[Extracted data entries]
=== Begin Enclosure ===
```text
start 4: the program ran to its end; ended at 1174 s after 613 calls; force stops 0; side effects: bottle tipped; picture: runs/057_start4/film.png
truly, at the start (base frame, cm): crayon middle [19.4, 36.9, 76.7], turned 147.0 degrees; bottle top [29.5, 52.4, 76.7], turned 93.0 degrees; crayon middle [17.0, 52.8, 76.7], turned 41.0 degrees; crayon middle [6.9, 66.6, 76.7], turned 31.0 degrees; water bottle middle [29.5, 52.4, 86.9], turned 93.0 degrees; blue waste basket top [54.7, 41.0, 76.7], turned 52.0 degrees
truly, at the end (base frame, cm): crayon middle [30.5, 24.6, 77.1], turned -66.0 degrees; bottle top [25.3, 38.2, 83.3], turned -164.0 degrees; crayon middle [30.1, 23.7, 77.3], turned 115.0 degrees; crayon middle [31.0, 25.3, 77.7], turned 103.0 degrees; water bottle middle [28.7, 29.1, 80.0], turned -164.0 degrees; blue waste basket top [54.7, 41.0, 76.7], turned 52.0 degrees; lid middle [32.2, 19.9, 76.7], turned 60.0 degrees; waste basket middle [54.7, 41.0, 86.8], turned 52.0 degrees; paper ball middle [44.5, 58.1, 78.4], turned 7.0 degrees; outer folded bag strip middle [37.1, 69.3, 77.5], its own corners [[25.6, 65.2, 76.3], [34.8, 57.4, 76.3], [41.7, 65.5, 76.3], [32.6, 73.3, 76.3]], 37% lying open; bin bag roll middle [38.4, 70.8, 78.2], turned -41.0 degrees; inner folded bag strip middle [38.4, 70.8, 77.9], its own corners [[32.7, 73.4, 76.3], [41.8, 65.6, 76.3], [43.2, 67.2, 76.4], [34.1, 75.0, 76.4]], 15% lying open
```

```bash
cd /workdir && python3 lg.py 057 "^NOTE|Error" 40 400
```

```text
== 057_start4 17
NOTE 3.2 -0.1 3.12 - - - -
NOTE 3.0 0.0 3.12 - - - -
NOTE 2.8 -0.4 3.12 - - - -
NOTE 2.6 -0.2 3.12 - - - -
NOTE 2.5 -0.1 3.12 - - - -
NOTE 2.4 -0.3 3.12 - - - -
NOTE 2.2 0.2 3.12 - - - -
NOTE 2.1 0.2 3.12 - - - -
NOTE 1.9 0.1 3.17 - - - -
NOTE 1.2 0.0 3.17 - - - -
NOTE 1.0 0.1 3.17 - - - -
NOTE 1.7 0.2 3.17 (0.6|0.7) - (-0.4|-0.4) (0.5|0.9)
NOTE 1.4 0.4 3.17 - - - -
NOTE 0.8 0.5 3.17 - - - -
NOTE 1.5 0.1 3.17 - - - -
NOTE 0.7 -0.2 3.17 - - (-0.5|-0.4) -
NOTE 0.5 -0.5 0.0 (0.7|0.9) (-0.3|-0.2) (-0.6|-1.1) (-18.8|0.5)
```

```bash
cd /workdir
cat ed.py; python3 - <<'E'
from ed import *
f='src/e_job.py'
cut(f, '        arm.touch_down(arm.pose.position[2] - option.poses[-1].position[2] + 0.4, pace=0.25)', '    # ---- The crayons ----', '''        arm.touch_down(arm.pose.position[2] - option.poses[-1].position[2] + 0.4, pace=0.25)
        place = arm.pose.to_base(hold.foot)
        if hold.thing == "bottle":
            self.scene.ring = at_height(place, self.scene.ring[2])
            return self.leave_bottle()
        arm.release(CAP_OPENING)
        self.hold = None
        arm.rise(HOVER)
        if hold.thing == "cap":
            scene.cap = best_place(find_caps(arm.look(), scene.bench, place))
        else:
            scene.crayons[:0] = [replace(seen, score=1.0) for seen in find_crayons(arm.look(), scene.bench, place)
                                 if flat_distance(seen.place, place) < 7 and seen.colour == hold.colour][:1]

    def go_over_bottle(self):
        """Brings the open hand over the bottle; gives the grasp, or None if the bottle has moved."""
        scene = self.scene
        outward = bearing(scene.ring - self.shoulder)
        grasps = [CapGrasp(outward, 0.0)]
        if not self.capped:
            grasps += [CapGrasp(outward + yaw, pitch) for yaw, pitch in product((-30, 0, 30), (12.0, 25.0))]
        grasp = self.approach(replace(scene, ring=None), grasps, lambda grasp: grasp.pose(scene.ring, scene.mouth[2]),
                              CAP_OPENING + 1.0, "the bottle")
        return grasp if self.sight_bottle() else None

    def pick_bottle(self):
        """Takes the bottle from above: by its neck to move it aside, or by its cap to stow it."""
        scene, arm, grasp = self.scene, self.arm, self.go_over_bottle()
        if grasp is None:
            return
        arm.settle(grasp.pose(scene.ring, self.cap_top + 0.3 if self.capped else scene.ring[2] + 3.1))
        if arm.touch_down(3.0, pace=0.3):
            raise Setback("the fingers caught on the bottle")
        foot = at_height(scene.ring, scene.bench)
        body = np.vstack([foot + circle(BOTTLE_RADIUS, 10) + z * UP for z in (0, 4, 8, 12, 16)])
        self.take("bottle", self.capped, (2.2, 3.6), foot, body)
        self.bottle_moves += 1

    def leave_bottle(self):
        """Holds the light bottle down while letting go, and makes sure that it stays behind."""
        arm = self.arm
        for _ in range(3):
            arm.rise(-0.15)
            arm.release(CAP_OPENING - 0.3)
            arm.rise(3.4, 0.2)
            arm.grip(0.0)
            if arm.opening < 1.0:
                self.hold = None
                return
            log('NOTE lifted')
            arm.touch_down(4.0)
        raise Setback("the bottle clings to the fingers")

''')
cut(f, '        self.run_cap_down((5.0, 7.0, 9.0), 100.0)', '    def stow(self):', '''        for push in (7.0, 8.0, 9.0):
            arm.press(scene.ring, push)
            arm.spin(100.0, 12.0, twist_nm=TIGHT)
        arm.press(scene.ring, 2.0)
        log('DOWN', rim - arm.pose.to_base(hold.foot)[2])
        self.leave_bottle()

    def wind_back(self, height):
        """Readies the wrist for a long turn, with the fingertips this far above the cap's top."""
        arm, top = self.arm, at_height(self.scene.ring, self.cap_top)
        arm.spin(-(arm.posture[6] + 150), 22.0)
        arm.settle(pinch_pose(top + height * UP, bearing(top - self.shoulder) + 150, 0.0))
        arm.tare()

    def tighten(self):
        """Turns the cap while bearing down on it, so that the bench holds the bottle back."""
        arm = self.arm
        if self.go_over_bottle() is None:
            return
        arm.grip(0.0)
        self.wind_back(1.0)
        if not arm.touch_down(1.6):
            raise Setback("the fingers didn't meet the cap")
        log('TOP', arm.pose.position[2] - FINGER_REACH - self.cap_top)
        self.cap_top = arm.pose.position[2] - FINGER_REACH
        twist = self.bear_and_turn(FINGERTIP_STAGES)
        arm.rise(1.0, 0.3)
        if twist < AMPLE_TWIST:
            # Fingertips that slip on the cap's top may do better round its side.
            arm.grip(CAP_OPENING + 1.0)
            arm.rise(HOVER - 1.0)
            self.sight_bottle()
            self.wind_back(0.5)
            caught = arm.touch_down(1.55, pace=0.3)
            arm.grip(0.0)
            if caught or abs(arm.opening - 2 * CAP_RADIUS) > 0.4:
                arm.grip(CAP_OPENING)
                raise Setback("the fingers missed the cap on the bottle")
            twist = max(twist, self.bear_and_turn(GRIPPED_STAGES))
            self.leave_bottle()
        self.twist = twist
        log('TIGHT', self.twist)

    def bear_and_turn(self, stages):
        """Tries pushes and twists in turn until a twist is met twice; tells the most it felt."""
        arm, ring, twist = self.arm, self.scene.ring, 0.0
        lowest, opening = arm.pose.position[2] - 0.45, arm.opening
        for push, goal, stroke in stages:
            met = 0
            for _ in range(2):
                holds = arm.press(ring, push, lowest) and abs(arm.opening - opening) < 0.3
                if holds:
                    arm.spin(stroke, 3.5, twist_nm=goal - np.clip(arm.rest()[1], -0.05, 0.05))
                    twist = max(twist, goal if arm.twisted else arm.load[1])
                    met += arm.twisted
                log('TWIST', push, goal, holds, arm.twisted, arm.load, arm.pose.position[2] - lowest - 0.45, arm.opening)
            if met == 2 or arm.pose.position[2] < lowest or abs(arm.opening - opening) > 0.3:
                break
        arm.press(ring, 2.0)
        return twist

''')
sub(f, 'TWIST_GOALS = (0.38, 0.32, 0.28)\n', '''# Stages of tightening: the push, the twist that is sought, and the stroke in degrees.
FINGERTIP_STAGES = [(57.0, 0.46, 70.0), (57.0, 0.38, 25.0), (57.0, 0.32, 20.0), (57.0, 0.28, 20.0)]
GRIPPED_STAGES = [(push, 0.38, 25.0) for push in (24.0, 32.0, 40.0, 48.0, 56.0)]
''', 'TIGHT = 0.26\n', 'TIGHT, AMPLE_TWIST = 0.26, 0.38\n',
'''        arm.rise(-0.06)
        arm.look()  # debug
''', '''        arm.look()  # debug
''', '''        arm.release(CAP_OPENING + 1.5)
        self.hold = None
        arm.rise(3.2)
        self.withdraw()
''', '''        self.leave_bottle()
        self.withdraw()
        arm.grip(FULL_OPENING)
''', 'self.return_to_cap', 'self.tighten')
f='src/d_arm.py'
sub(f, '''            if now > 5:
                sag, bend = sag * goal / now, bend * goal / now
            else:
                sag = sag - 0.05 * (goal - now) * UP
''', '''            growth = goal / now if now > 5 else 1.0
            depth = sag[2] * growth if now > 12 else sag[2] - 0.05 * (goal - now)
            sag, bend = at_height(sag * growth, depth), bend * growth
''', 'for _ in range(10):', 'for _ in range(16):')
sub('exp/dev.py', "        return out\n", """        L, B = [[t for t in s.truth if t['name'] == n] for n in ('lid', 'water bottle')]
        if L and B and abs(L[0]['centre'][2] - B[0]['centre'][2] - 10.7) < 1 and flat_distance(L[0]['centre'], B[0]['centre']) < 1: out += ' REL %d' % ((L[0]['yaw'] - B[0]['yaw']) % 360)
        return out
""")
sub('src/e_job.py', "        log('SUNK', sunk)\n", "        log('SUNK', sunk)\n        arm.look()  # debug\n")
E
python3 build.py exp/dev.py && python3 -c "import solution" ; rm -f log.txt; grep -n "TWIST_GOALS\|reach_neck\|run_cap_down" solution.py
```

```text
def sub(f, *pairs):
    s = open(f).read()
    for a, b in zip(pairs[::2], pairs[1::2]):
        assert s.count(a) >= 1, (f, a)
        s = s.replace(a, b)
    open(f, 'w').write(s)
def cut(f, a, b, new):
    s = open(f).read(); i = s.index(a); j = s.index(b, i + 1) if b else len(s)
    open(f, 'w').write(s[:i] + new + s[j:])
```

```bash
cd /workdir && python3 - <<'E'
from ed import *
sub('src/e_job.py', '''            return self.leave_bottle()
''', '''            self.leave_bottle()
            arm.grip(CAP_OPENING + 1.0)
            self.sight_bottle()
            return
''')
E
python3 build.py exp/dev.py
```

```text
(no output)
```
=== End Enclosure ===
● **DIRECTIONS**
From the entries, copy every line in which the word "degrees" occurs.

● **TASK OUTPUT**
truly, at the start (base frame, cm): crayon middle [19.4, 36.9, 76.7], turned 147.0 degrees; bottle top [29.5, 52.4, 76.7], turned 93.0 degrees; crayon middle [17.0, 52.8, 76.7], turned 41.0 degrees; crayon middle [6.9, 66.6, 76.7], turned 31.0 degrees; water bottle middle [29.5, 52.4, 86.9], turned 93.0 degrees; blue waste basket top [54.7, 41.0, 76.7], turned 52.0 degrees
truly, at the end (base frame, cm): crayon middle [30.5, 24.6, 77.1], turned -66.0 degrees; bottle top [25.3, 38.2, 83.3], turned -164.0 degrees; crayon middle [30.1, 23.7, 77.3], turned 115.0 degrees; crayon middle [31.0, 25.3, 77.7], turned 103.0 degrees; water bottle middle [28.7, 29.1, 80.0], turned -164.0 degrees; blue waste basket top [54.7, 41.0, 76.7], turned 52.0 degrees; lid middle [32.2, 19.9, 76.7], turned 60.0 degrees; waste basket middle [54.7, 41.0, 86.8], turned 52.0 degrees; paper ball middle [44.5, 58.1, 78.4], turned 7.0 degrees; outer folded bag strip middle [37.1, 69.3, 77.5], its own corners [[25.6, 65.2, 76.3], [34.8, 57.4, 76.3], [41.7, 65.5, 76.3], [32.6, 73.3, 76.3]], 37% lying open; bin bag roll middle [38.4, 70.8, 78.2], turned -41.0 degrees; inner folded bag strip middle [38.4, 70.8, 77.9], its own corners [[32.7, 73.4, 76.3], [41.8, 65.6, 76.3], [43.2, 67.2, 76.4], [34.1, 75.0, 76.4]], 15% lying open
sub(f, 'TWIST_GOALS = (0.38, 0.32, 0.28)\n', '''# Stages of tightening: the push, the twist that is sought, and the stroke in degrees.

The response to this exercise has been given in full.